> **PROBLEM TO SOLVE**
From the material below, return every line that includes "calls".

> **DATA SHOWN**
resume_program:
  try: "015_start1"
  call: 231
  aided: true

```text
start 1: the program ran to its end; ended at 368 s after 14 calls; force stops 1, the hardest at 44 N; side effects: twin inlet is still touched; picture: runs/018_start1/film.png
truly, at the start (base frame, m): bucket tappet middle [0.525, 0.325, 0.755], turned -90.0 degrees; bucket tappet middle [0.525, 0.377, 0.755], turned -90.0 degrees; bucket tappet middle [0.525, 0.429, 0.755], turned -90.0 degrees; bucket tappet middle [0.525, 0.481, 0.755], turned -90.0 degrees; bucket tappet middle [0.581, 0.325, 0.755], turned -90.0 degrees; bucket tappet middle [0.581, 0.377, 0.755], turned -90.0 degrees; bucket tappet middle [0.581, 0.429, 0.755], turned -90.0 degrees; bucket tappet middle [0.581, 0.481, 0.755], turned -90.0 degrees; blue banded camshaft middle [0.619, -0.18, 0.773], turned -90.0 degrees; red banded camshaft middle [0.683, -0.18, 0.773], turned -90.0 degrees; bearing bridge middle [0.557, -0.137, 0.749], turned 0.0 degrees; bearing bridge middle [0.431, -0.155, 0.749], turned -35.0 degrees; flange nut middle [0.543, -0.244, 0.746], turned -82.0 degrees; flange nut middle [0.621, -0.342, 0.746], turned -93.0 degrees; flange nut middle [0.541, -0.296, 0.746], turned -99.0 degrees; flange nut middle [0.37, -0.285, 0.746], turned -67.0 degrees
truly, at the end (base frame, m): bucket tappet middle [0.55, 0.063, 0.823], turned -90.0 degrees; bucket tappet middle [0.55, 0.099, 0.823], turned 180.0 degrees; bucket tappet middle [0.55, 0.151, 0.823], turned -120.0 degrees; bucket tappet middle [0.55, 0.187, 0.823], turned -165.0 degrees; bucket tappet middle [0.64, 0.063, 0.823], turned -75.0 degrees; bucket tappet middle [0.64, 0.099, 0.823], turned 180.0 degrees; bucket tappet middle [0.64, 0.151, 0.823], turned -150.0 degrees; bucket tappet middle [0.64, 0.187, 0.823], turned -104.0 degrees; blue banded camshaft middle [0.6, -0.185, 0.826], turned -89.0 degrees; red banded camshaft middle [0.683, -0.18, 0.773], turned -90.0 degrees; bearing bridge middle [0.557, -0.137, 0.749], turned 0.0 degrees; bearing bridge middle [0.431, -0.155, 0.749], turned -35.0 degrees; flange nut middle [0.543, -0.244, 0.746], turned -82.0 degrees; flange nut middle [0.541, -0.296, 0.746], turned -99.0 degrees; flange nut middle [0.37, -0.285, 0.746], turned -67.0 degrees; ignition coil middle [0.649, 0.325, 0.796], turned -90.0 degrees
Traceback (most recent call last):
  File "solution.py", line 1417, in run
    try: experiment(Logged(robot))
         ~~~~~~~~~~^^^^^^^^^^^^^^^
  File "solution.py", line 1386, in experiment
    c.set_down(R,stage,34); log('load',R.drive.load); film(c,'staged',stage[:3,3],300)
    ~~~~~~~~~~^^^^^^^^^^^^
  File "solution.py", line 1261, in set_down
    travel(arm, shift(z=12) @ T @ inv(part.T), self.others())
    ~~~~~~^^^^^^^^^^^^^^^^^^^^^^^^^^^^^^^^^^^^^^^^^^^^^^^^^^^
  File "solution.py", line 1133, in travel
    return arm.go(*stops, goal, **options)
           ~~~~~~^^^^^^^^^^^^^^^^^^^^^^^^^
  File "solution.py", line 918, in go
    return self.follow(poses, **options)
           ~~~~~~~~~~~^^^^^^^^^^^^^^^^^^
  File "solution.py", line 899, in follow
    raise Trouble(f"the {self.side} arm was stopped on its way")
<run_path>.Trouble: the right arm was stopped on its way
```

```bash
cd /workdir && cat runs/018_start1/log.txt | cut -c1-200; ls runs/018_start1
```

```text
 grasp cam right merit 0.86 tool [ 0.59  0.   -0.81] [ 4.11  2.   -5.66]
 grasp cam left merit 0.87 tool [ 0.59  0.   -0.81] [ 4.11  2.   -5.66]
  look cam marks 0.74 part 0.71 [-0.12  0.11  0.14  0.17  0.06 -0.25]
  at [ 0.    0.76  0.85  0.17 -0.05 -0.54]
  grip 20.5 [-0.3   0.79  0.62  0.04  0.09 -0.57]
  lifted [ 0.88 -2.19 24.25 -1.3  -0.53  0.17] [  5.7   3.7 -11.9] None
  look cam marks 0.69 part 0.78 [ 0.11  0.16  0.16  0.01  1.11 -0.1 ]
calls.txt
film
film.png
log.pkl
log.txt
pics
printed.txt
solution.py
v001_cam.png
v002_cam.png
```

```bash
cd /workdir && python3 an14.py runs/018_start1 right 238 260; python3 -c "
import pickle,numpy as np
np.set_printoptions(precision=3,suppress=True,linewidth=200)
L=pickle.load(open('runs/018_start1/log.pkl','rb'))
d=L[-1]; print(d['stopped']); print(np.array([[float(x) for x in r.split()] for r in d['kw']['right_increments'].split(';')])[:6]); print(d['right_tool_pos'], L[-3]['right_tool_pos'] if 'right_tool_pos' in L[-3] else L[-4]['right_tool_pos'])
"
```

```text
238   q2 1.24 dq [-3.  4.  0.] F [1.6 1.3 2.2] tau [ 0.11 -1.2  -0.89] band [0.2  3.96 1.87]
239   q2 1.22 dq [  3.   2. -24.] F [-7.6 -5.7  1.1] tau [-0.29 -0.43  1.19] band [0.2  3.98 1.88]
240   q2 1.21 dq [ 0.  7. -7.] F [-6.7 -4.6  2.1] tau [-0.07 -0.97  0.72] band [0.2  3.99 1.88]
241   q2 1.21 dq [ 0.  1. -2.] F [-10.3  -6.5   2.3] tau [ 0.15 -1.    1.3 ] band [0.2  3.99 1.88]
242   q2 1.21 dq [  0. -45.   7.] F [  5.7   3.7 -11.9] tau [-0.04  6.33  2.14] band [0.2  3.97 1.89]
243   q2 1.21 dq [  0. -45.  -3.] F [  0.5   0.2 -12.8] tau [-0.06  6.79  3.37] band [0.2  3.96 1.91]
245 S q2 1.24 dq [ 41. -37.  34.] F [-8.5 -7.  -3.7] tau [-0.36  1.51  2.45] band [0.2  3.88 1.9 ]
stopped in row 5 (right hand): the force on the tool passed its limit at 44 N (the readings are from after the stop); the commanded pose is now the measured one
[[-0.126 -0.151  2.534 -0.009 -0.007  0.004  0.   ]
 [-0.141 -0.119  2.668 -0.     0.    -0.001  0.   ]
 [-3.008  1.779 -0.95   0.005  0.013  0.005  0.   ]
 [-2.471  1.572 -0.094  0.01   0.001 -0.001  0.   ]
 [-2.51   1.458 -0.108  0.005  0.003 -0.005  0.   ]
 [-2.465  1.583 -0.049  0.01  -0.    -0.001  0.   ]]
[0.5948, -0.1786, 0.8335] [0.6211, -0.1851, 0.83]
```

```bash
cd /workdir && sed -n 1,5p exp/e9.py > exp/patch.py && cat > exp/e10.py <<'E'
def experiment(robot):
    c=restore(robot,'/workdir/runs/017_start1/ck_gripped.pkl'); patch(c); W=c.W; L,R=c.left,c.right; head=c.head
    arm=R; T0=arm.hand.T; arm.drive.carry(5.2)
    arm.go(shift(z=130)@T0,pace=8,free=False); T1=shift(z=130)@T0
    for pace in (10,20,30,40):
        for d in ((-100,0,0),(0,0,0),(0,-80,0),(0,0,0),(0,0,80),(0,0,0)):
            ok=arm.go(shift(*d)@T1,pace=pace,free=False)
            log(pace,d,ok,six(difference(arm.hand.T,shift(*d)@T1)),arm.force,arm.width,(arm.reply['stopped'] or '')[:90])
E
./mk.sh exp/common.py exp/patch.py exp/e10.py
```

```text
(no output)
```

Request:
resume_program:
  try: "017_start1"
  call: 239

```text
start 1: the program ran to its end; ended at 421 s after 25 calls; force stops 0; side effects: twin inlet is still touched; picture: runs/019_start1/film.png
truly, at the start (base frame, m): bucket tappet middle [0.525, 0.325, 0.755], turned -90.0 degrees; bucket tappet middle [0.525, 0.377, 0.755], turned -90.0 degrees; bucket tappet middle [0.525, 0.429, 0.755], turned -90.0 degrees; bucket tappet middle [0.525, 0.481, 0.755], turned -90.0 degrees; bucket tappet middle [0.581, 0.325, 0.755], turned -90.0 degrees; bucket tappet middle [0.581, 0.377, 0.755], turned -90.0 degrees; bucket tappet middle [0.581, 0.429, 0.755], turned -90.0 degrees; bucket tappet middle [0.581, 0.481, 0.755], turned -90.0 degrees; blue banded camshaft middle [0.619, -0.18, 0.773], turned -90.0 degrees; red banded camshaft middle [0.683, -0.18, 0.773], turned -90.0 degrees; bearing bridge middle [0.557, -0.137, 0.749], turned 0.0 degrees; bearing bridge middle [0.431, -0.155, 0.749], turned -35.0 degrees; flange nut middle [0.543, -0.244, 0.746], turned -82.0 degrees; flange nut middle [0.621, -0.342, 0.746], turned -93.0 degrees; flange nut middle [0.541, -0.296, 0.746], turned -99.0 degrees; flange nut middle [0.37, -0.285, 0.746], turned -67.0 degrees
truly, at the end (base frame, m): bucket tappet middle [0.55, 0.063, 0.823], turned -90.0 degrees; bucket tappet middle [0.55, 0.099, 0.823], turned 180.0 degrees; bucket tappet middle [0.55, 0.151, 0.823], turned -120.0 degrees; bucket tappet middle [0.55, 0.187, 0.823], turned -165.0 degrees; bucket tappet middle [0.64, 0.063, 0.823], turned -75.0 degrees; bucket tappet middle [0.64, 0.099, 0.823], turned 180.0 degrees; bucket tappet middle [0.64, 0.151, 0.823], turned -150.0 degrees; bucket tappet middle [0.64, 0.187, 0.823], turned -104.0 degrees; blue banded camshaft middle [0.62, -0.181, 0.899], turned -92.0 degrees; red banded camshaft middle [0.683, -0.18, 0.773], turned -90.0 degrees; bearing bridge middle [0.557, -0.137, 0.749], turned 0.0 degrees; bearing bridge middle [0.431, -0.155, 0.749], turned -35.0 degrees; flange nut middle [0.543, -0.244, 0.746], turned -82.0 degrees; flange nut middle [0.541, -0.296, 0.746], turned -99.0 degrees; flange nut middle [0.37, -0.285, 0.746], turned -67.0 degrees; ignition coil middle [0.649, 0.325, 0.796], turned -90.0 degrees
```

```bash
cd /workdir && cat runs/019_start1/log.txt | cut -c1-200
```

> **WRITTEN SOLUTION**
start 1: the program ran to its end; ended at 368 s after 14 calls; force stops 1, the hardest at 44 N; side effects: twin inlet is still touched; picture: runs/018_start1/film.png
calls.txt
start 1: the program ran to its end; ended at 421 s after 25 calls; force stops 0; side effects: twin inlet is still touched; picture: runs/019_start1/film.png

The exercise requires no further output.